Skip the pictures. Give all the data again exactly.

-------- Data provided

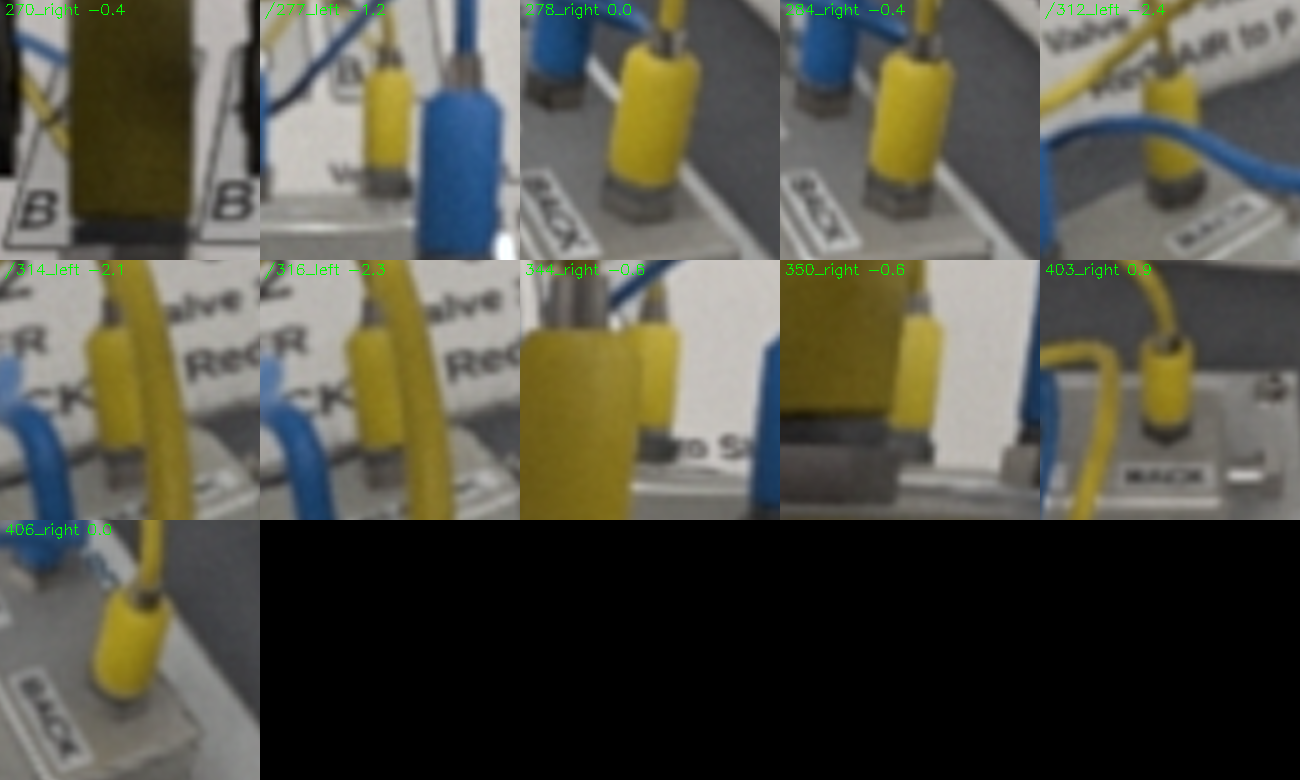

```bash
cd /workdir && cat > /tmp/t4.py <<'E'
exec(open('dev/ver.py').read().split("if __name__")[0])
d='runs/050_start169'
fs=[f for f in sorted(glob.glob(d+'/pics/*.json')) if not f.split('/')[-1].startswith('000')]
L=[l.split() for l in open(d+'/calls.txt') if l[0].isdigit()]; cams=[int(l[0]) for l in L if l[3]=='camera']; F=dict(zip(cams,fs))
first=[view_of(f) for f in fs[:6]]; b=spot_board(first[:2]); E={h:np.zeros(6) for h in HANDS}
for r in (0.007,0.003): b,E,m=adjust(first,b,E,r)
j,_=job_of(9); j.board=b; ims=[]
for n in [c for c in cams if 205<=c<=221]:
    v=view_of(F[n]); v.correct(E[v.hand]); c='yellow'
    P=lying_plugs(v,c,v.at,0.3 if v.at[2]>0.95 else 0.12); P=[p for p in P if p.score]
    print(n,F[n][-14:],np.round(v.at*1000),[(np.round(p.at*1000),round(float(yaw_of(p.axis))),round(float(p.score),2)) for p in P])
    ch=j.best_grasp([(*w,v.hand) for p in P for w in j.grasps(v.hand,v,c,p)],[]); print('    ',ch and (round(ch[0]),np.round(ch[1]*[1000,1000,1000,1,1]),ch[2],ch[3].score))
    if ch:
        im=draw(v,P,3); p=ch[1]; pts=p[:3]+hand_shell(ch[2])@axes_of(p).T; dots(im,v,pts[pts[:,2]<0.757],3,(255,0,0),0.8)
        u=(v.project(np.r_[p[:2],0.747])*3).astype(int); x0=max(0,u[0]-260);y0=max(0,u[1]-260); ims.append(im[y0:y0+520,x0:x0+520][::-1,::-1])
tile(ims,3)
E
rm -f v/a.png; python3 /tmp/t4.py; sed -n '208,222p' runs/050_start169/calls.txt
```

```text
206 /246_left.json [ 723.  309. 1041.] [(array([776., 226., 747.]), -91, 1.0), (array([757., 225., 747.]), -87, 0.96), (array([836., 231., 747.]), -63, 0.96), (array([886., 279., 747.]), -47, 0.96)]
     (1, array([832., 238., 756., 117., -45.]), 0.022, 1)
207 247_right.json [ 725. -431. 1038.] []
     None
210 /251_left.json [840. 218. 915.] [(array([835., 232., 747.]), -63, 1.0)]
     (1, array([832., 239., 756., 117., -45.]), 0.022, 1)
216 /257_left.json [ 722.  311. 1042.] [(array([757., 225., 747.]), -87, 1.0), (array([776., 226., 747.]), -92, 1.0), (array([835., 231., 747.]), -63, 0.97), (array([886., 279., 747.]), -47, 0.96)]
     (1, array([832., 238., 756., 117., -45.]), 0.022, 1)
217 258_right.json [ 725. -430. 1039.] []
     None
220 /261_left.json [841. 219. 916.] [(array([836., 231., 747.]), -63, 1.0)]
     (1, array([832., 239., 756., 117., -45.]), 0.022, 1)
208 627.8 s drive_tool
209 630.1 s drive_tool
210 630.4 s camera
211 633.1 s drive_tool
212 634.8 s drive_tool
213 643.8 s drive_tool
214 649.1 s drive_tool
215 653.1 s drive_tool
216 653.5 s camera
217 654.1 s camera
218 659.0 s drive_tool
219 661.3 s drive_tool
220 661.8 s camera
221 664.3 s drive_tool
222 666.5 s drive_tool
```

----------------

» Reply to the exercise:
```bash
cd /workdir && cat > /tmp/t4.py <<'E'
exec(open('dev/ver.py').read().split("if __name__")[0])
d='runs/050_start169'
fs=[f for f in sorted(glob.glob(d+'/pics/*.json')) if not f.split('/')[-1].startswith('000')]
L=[l.split() for l in open(d+'/calls.txt') if l[0].isdigit()]; cams=[int(l[0]) for l in L if l[3]=='camera']; F=dict(zip(cams,fs))
first=[view_of(f) for f in fs[:6]]; b=spot_board(first[:2]); E={h:np.zeros(6) for h in HANDS}
for r in (0.007,0.003): b,E,m=adjust(first,b,E,r)
j,_=job_of(9); j.board=b; ims=[]
for n in [c for c in cams if 205<=c<=221]:
    v=view_of(F[n]); v.correct(E[v.hand]); c='yellow'
    P=lying_plugs(v,c,v.at,0.3 if v.at[2]>0.95 else 0.12); P=[p for p in P if p.score]
    print(n,F[n][-14:],np.round(v.at*1000),[(np.round(p.at*1000),round(float(yaw_of(p.axis))),round(float(p.score),2)) for p in P])
    ch=j.best_grasp([(*w,v.hand) for p in P for w in j.grasps(v.hand,v,c,p)],[]); print('    ',ch and (round(ch[0]),np.round(ch[1]*[1000,1000,1000,1,1]),ch[2],ch[3].score))
    if ch:
        im=draw(v,P,3); p=ch[1]; pts=p[:3]+hand_shell(ch[2])@axes_of(p).T; dots(im,v,pts[pts[:,2]<0.757],3,(255,0,0),0.8)
        u=(v.project(np.r_[p[:2],0.747])*3).astype(int); x0=max(0,u[0]-260);y0=max(0,u[1]-260); ims.append(im[y0:y0+520,x0:x0+520][::-1,::-1])
tile(ims,3)
E
rm -f v/a.png; python3 /tmp/t4.py; sed -n '208,222p' runs/050_start169/calls.txt
```

```text
206 /246_left.json [ 723.  309. 1041.] [(array([776., 226., 747.]), -91, 1.0), (array([757., 225., 747.]), -87, 0.96), (array([836., 231., 747.]), -63, 0.96), (array([886., 279., 747.]), -47, 0.96)]
     (1, array([832., 238., 756., 117., -45.]), 0.022, 1)
207 247_right.json [ 725. -431. 1038.] []
     None
210 /251_left.json [840. 218. 915.] [(array([835., 232., 747.]), -63, 1.0)]
     (1, array([832., 239., 756., 117., -45.]), 0.022, 1)
216 /257_left.json [ 722.  311. 1042.] [(array([757., 225., 747.]), -87, 1.0), (array([776., 226., 747.]), -92, 1.0), (array([835., 231., 747.]), -63, 0.97), (array([886., 279., 747.]), -47, 0.96)]
     (1, array([832., 238., 756., 117., -45.]), 0.022, 1)
217 258_right.json [ 725. -430. 1039.] []
     None
220 /261_left.json [841. 219. 916.] [(array([836., 231., 747.]), -63, 1.0)]
     (1, array([832., 239., 756., 117., -45.]), 0.022, 1)
208 627.8 s drive_tool
209 630.1 s drive_tool
210 630.4 s camera
211 633.1 s drive_tool
212 634.8 s drive_tool
213 643.8 s drive_tool
214 649.1 s drive_tool
215 653.1 s drive_tool
216 653.5 s camera
217 654.1 s camera
218 659.0 s drive_tool
219 661.3 s drive_tool
220 661.8 s camera
221 664.3 s drive_tool
222 666.5 s drive_tool
```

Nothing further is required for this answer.